Depuis le début du XXe siècle, grâce aux travaux réalisés par les scientifiques précédemment mentionnés et d’autres comme Paul Pacottet, G. Guittoneau ou Émile Manceau, des levures sont plus ou moins sélectionnées. Elles sont notamment préparées sous forme de levain liquide, puis de levures sèches pour faciliter les démarrages de fermentation aux vendanges.

La seconde moitié du XXe siècle voit l’arrivée de l’acier inoxydable et de produits de nettoyage et de désinfection toujours plus efficaces.
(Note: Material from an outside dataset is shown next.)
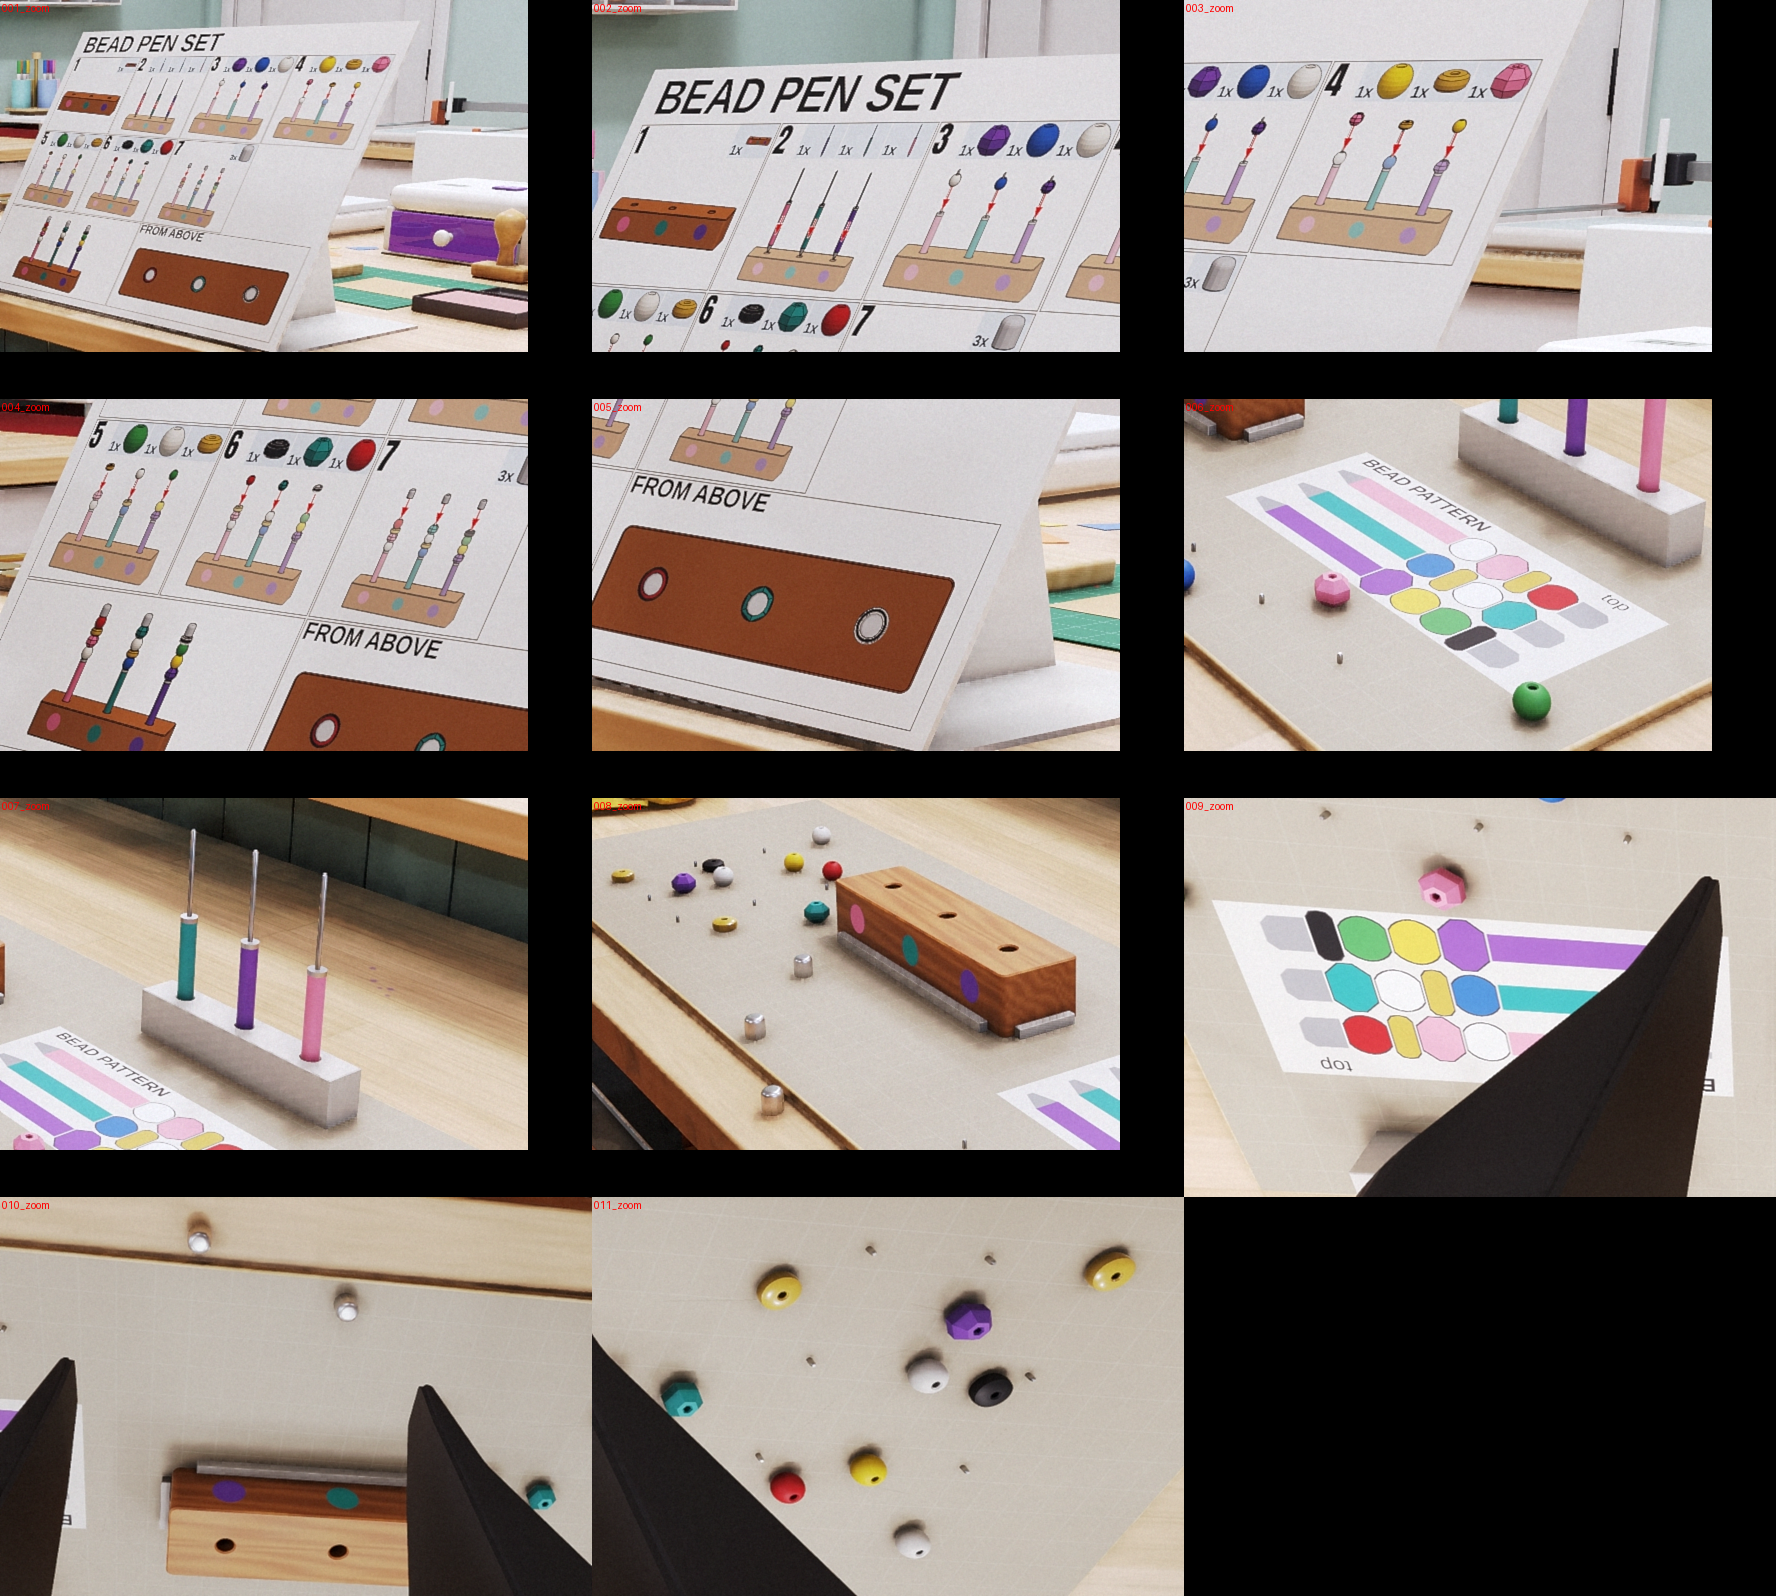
Ceux-ci, associés à une maîtrise accrue des paramètres de la fermentation, offrent à l’élaborateur la possibilité de travailler dans des conditions garantissant une fermentation complète grâce à l’inoculation de la levure sélectionnée.

Actuellement, quelques professionnels utilisent leur propre souche de levure pour la fermentation alcoolique des vendanges comme  pour la prise de mousse. Toutefois, la majorité des élaborateurs s’approvisionnent auprès de l’Institut œnologique de Champagne ou de la Station œnotechnique de Champagne, qui mettent à leur disposition différentes souches de levures.

Lors des vendanges, quelques rares élaborateurs préfèrent cependant ne pas intervenir, laissant la fermentation se développer de manière spontanée. Cette approche n’est pas à la portée de tous car elle nécessite beaucoup de soin et d’attention et ne peut concerner que  des volumes limités.

 

  • ADRIAN J., La connaissance de la levure de bière et de la fermentation. Rev. Ind. Agri.Ali., 1995, p. 652-658.
  • CHAPPAZ G., Le vignoble et le vin de Champagne, Édition Louis Larmat, 1951, Paris, p. 353.